Derweil stapeln sich in den einschlägigen Geschäften die Angebote von stimmungsaufhellenden Tageslichtlampen – ein untrügliches Zeichen dafür, wie schwer die hereinbrechende graue Jahreszeit für viele zu ertragen ist: kurze Tage, trübes Licht, abstoßendes Wetter. Vielleicht sind die 03/10er-Saisonkennzeichen auch ein Fanal der Resignation, wenn sie ab November von der Bildfläche verschwinden.

Bei mir haben diese Aussichten eine Trotzreaktion hervorgerufen: Wenn ich schon im Laufe des Jahres viele schöne Tourenkilometer habe drangeben müssen, fahre ich jetzt erst recht diese Wintersaison durch. Jedenfalls, solange dies vernünftigerweise möglich ist. Ich begebe mich auf eine physische und mentale Entdeckungsreise ins Graue. Auf ihr will ich dieses Jahr intensiver als üblich erfahren, welche Erlebnisse mir Wind und Wetter, fahles Licht und trüber Schatten auf zwei Rädern bescheren können.

Dafür habe ich mir ein Sonderprogramm gestrickt. Wie sieht es aus? Was stelle ich in dieser Wintersaison an, um auf und mit dem Motorrad Spaß zu haben?

Mein winterliches Tourenprojekt

fahrten ins graue: motorrad am ufer der elbe in sachsen-anhalt

Einsames Warten auf die Elbfähre in Sachsen-Anhalt

Zunächst: Einfach nur rumfahren um Strecke zu machen, reicht mir nicht. Ich will auf meiner Tour etwas erleben, etwas Neues kennenlernen. Das Mosaik meiner Eindrücke muß sich vervollständigen. Strawanzen sagt man in Bayern dazu: umhervagabundieren, um zu sehen, was abgeht. Dafür habe ich mir schon im Sommer zwei Projekte zurechtgelegt, die ich in der unschönen Jahreszeit bei Fahrten ins Graue umsetzen möchte.

Landschaftsparks in Ostdeutschland

Im Laufe des Jahres habe ich bei meinen Touren an die 50 Landschaftsparks und herrschaftliche Anwesen in Ostdeutschland durchstreift. Meist, um an einem schönen Ort eine Pause einzulegen und mich bei dieser Gelegenheit dort näher umzusehen. Aber auch, um zu fotografieren. Schöne, einsame und idyllische Tourenziele sind das, besonders, solange uns die Corona-Krise Beschränkungen um gesellschaftlichen Umgang auferlegt:

In solitude, when we are least alone.
—  Lord Byron, Childe Harold’s Pilgrimage III, 90 (1816)

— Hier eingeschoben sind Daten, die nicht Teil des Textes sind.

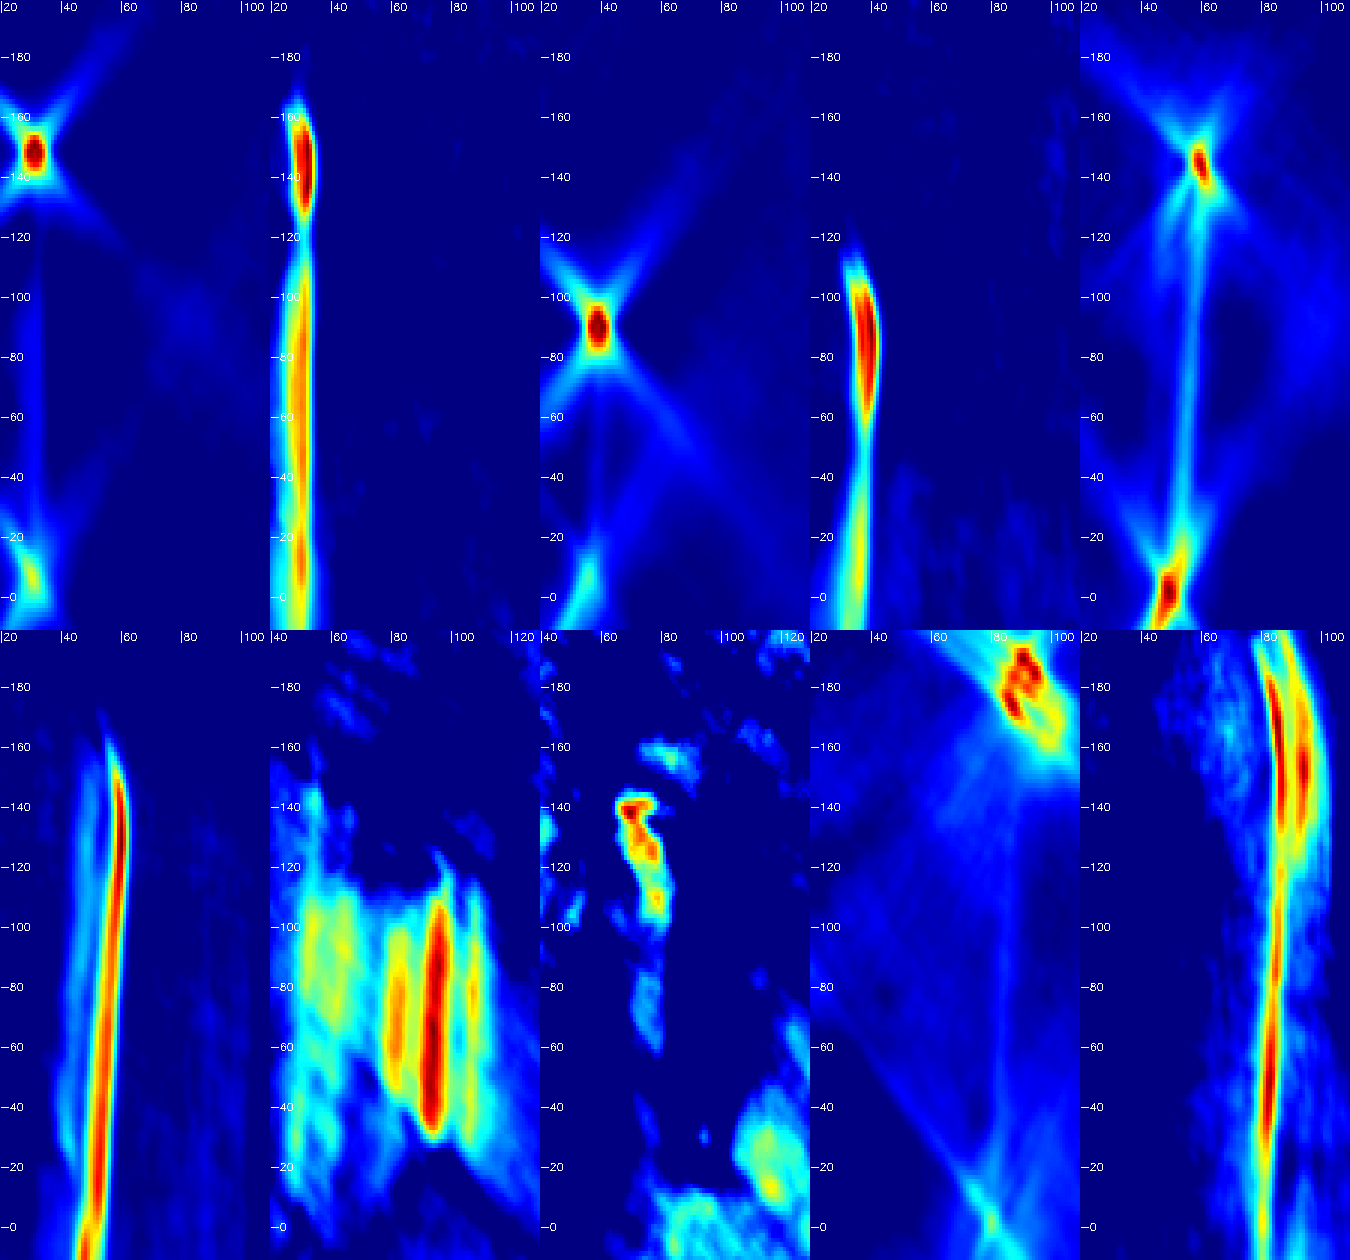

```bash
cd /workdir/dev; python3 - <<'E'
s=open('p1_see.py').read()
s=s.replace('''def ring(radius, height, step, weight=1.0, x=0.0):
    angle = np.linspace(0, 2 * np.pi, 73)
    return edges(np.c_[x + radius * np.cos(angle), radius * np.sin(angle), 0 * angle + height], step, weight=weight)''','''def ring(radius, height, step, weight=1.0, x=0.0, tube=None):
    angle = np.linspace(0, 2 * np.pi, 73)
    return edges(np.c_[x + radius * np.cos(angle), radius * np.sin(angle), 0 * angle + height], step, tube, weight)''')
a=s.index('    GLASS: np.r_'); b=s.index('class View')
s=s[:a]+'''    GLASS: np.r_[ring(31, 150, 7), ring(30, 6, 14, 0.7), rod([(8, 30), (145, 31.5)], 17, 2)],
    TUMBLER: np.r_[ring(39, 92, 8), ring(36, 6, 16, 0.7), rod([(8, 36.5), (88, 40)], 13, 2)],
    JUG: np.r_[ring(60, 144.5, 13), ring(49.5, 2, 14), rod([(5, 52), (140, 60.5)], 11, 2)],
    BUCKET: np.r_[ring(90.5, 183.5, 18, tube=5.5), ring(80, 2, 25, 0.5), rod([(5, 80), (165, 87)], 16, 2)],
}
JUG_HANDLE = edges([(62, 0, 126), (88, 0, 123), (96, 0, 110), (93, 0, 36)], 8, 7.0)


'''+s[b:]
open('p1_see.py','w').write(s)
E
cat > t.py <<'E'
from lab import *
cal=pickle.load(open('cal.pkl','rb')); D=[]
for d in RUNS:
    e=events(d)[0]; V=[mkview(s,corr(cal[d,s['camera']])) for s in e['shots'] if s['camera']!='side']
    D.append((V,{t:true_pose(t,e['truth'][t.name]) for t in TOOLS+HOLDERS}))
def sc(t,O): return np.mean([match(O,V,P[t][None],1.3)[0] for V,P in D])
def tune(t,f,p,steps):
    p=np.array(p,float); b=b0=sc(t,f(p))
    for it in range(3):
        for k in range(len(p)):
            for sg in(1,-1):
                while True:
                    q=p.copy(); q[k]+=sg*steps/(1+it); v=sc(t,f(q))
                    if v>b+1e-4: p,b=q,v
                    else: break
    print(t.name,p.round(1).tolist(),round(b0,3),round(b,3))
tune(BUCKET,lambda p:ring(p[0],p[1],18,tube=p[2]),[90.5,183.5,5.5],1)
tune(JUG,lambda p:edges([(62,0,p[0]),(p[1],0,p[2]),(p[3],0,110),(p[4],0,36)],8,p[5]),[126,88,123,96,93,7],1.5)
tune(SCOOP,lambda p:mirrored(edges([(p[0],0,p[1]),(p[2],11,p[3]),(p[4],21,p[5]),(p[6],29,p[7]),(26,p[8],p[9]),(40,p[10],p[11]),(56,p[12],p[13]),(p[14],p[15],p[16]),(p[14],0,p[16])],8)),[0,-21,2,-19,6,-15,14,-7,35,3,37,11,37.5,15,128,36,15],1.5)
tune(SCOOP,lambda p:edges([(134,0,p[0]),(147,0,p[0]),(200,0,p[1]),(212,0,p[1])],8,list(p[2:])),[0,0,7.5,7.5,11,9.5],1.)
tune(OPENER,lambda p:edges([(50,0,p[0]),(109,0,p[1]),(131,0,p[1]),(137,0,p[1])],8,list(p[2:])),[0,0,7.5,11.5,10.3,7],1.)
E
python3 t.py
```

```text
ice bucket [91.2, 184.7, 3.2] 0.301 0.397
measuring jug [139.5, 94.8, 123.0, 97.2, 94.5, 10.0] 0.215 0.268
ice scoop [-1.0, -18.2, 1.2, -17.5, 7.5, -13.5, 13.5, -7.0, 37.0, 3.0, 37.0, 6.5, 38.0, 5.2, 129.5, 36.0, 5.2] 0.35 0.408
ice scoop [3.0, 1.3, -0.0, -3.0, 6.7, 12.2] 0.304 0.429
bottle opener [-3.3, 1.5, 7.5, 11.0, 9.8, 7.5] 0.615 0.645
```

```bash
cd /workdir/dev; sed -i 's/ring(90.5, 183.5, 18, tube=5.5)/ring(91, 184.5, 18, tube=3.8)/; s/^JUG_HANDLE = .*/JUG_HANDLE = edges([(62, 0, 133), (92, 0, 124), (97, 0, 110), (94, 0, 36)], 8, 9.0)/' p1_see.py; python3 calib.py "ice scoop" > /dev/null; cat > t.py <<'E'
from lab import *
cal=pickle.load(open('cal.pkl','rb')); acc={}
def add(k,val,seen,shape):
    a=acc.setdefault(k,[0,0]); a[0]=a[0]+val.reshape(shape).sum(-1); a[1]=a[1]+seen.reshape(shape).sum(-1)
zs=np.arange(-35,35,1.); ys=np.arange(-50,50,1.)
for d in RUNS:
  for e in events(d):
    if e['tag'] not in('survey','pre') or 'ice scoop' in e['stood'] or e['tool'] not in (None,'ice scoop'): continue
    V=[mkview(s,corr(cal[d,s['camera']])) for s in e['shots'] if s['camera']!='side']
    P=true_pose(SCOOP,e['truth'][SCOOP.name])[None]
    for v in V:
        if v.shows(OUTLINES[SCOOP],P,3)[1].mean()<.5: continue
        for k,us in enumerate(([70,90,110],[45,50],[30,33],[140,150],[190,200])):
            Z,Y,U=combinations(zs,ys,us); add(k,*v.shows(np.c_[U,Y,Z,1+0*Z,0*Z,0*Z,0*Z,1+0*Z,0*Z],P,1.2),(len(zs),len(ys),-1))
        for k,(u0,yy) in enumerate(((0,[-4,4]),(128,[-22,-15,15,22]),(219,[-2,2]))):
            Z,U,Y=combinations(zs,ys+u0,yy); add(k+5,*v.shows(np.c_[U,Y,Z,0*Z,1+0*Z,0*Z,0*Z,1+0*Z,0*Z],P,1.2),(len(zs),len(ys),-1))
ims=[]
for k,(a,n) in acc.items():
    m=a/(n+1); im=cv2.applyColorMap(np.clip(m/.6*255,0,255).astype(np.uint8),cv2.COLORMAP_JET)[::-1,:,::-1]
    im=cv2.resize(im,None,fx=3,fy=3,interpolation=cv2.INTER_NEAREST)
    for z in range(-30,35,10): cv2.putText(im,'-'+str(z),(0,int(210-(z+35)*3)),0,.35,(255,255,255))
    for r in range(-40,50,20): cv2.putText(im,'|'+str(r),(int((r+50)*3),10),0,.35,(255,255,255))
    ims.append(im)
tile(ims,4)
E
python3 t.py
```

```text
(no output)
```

Deshalb werde ich jetzt im Winter etliche dieser Touren wiederholen. Wenn im fahlen Winterlicht die exotischen Parkbäume ihre entlaubten Äste in den grauen Himmel recken, macht die schwarz-weiße Szenerie einen graphischen Eindruck. Sie ist dann keineswegs tot, sondern nimmt den Betrachter mit einer ganz eigenen Ästhetik gefangen.

liebesinsel im schlosspark von mirow, mecklenburg-vorpommern

Liebesinsel im Schloßpark von Mirow, Lkr. Mecklenburgische Seenplatte

Dazu habe ich mir eine Großpackung Schwarzweißfilme besorgt, mit denen ich meine Leica M3 füttern werde. Wenn die Leica-Optik eine herausragende Abbildungsqualität hat, dann in Schwarz-Weiß bei mittlerer bis weit geöffneter Blende. Da ist sie einfach unschlagbar, auch gegenüber der digitalen Ausrüstung, die ich üblicherweise im Tankrucksack mitführe.

fahrten ins graue: pavillon im schlosspark von blankensee in brandenburg

Refugium auf einer winterlichen Schmuddeltour: Pavillon im Schloßpark von Blankensee, Lkr. Teltow-Fläming

Zusammen mit dem Stativ ist sie wasserdicht im Heckkoffer verstaut. Ebenso meine Verpflegung und die Thermoskanne mit heißem Tee, der bei winterlicher Kälte ein wohliges inneres Wärmegefühl aufkommen läßt. Nicht zuletzt gibt es in vielen Parks immer ein Tempelchen oder einen Pavillon, in dem man wettergeschützt Picknick machen und einen frischen Film einlegen kann.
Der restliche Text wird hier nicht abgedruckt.